Waldorf schools begin each day with what has come to be called a “main lesson”—an unfortunate term in that it subtly denigrates all the other classes of the day, although this was not Rudolf Steiner’s intention.
The high school at which I teach calls these classes “seminars” because that’s descriptive of the way we teach them, it doesn’t connote elementary education, and it doesn’t denigrate other classes.
Many of the ideas and practices recorded here have evolved over my twenty-six years of teaching; what seems simple and obvious to me now in some cases took more than ten years to become so. But slow learning is better than none at all, and it is sometimes deeper than faster learning.
I wrote the following for my teacher education students, and I share it here for the reason I initially started this blog—to provide access to things I had written for which I occasionally get requests. It saves time if they’re here to read or copy—no offprints or email attachments. This document presents main lesson primarily as a middle school history teacher might approach it because the course in which I present it is Teaching History in a Waldorf School, Grades 5-8. Teachers of other grades and other subjects will make their own adjustments.
Finally, I refer in here to doodling and to note-taking, both of which I've written about elsewhere on this blog.
Business
I begin by calling the class to order and getting business out of the way—announcements, attendance, and so forth. To say the morning verse before this—as I once did—now strikes me as bizarre. The verse prepares us to learn. So why prepare to learn and then spend ten minutes on trivial matters?
Morning Verse
Once business is accomplished, I usually say the verse with my class, although, given that many of them often arrive half asleep and malnourished, I sometimes ask them to walk or run around the school building (I used to teach in a room that had a running track just outside the back door, and a lap around this—even if calmly walked—usually brought the students back to me calmer and more alert). Then we say the verse together.
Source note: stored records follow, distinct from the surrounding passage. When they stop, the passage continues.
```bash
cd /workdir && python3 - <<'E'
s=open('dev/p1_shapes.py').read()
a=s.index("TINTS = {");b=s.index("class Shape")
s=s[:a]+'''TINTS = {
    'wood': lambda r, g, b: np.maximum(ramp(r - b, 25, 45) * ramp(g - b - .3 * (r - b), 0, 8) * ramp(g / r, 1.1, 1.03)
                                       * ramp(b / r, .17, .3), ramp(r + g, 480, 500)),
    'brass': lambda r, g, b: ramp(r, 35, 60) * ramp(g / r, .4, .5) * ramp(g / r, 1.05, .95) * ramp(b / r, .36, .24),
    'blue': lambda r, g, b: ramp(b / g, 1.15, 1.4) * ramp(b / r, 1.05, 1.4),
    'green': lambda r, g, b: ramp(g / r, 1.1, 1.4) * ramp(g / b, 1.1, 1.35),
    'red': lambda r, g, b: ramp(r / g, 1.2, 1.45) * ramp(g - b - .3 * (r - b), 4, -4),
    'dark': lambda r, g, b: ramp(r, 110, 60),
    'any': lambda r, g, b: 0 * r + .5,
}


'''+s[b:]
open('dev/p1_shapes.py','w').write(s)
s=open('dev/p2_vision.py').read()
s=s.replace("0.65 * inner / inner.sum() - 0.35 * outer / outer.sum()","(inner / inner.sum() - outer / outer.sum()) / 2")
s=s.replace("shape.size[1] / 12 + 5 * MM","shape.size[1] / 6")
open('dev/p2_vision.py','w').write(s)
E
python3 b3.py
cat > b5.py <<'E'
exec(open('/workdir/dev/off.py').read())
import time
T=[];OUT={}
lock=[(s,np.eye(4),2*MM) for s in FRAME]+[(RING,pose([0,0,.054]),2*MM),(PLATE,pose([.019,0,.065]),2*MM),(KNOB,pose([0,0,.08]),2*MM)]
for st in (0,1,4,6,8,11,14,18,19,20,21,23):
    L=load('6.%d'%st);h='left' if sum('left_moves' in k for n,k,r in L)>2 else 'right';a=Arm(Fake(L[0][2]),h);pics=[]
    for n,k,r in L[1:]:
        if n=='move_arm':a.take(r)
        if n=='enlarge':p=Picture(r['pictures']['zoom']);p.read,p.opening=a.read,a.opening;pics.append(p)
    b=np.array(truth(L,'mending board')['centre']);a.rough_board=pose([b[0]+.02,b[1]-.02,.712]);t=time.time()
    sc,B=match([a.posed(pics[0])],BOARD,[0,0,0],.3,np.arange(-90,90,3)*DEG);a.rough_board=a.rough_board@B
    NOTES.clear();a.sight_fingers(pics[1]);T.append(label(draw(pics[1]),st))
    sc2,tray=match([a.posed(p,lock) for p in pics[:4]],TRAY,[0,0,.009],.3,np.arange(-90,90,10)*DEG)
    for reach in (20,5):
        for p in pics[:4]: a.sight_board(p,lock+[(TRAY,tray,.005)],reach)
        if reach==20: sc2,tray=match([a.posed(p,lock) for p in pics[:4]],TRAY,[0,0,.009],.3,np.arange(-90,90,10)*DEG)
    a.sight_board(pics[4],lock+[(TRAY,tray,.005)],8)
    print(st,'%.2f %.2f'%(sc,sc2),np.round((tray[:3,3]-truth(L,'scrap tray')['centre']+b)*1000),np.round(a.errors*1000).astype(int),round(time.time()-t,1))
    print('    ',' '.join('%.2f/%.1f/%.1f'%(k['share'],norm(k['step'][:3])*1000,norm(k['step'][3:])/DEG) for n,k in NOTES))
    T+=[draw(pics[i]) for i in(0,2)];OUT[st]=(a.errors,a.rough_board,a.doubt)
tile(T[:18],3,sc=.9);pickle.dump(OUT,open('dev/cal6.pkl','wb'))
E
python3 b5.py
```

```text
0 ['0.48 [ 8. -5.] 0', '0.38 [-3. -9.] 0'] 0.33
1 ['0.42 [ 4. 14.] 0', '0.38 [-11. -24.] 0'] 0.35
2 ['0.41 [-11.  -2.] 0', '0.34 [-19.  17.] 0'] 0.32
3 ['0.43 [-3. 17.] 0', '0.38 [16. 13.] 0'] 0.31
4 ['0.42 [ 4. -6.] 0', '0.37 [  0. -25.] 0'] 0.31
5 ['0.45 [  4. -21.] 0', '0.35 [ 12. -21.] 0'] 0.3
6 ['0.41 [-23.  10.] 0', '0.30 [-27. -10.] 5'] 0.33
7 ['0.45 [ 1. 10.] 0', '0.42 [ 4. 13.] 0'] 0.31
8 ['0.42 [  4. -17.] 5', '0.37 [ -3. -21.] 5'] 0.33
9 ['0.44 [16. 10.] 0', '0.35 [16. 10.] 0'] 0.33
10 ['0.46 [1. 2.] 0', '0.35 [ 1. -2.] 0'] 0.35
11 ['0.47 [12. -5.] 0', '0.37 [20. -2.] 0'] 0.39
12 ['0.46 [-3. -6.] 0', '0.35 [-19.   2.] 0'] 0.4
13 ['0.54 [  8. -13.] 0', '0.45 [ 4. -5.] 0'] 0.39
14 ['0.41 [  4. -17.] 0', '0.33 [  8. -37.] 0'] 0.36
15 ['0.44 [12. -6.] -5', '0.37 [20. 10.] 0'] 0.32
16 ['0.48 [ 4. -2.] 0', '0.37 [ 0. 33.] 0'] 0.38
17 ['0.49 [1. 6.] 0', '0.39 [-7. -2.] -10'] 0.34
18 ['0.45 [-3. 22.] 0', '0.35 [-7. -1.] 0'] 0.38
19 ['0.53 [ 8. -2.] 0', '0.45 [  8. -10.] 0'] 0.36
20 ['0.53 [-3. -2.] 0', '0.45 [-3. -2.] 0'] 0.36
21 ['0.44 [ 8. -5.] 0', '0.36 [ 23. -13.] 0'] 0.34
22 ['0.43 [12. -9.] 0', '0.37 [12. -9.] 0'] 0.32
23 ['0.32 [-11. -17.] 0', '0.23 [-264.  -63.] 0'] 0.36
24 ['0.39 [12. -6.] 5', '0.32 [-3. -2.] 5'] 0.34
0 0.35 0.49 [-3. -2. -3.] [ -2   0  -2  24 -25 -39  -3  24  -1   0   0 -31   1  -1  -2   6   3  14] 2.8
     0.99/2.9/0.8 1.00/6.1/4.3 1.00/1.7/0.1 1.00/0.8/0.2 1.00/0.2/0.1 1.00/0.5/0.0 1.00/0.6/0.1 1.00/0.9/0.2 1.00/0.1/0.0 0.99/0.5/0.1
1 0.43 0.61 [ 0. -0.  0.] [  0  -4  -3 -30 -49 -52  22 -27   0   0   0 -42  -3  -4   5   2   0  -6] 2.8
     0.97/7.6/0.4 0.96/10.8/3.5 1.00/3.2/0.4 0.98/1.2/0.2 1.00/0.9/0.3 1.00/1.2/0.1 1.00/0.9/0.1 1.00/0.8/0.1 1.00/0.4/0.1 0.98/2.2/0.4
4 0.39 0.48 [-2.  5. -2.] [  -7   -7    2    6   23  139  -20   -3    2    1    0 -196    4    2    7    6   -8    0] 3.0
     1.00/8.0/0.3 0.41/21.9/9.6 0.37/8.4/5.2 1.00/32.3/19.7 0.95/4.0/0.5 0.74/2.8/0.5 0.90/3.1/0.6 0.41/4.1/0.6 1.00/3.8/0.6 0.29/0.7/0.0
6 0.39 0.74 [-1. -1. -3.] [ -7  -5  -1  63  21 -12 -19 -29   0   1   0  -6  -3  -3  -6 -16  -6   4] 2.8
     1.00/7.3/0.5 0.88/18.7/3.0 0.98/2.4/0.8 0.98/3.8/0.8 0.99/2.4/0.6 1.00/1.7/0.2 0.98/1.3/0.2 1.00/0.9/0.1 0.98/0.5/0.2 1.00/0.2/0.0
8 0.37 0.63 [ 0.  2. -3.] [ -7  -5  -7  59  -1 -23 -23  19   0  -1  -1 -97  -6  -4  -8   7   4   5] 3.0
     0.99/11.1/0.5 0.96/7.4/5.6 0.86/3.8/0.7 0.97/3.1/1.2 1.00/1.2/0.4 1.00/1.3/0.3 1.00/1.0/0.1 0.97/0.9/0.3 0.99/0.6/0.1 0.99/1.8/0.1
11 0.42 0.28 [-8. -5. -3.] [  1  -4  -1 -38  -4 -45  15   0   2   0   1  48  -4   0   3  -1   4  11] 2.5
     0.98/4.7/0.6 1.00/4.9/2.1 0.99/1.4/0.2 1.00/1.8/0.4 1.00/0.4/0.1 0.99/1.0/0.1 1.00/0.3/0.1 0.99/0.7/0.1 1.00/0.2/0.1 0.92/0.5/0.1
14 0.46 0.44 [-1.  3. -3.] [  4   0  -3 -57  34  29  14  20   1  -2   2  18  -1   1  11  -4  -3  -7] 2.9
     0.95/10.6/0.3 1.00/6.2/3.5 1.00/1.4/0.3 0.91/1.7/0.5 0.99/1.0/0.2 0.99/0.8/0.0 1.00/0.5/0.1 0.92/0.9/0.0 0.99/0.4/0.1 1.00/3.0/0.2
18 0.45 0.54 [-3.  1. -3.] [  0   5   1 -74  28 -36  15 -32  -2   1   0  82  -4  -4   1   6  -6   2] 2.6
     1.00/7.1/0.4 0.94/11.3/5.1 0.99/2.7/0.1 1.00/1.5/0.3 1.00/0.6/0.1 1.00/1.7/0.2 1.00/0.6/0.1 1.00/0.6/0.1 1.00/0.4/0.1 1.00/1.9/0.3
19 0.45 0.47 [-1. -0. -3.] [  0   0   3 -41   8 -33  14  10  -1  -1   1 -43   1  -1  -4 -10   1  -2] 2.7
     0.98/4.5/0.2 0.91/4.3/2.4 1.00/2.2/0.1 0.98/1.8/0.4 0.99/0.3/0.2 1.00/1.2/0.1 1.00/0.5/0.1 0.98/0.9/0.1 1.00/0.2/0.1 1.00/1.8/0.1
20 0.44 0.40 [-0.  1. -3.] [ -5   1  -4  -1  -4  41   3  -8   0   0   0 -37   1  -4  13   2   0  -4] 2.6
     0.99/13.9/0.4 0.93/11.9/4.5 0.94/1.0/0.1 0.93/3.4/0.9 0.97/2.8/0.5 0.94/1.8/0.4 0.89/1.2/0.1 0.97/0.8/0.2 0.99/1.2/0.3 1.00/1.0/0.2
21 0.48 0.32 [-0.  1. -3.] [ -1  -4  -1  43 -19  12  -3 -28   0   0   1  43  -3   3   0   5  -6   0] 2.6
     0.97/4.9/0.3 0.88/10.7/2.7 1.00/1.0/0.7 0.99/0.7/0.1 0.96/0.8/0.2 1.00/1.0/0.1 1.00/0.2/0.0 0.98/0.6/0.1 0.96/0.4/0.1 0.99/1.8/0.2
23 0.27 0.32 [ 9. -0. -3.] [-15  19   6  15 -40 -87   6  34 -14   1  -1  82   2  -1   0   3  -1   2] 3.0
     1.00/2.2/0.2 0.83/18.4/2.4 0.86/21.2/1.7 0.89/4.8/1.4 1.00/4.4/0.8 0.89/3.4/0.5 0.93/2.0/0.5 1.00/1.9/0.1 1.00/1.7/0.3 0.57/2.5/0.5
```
I ask politely for quiet before we begin. I never insist that students say the verse, only that they are quiet and respectful to those who do. If necessary, if no one chooses to say it, I say it myself and students listen. That’s fine. It happens perhaps once with a new group, but usually not again.
I also usually ask a student to begin the verse. If I begin it every morning, I am the one with initiative, my voice is heard, and I may be the only one who utters the word “I” that begins the verse—students joining gradually, “…into the world,” leaving off the “I look.” There are other ways to accomplish this—through regimentation and discipline—but I’ve chosen this different way. I believe this practice is fine to use with students beginning in roughly sixth grade. Before this, I wouldn’t call on their “I” so much.
For Middle School Only
After the verse, perhaps 10 minutes of singing, recorder playing, or speech. I don’t do “mental math” unless we are in a math block. If I did happen to decide to do it, I wouldn’t do it on the same day as recorder or singing or anything else. I don’t find anything about “circle time” in Steiner’s work, and I believe that his request for economy in teaching asks me to get on with my history lesson. (Math requires extra practice, it’s true, but this can be scheduled at a different point in the day, not during main lesson.) In high school classes, I don’t even do any of this, but proceed right to the lesson.
Main Lesson or Seminar
First review (feeling, judgment, discussion), then new material (thinking—but warm and interested thinking), then, if time remains (which I believe it should in middle school, perhaps less in high school), work (will).
Review
The review has three functions. The first is to come to some judgment, conclusion, or opinion regarding the material of the previous day (or previous days; there are clearly times when a “summing up” involves matter learned over several days—observing the changes in form and feeling as we pass from Egyptian through archaic Greek to classical Greek postures in sculpture, for example). This may take five minutes, and it may take nearly an hour. It’s good for me to have a plan for the day, but I am almost always willing to stray from it if student questions (legitimate questions) ask for a longer discussion or review.
A more mundane function of the review is to give notes from the day before, which I put on the board and then answer questions while students copy them. I developed this technique as I became increasingly aware of the strangeness of the process of asking students to pay careful attention to what I am saying while also remembering and writing down what I just said fifteen seconds ago. This splitting of consciousness, I believe, works against actual learning (it’s a necessary skill in college, but can be developed quickly late in high school). By giving notes the day after a presentation, we cover the material twice, and students can listen without interruption to new material.
The third function of the review is to address a question with which I have left the class on the previous day (see below). Again, doing this may take a couple of sentences, shedding a little light in the darkness, or it may yield a full-blown discussion.
(Steiner: “When they return on the following day they again have the spiritual photographs of the previous day’s lesson in their heads. I connect today’s lesson with them by a reflective, contemplative approach—for example, a discussion on whether Alcibiades or Mithradates was a decent or an immoral person.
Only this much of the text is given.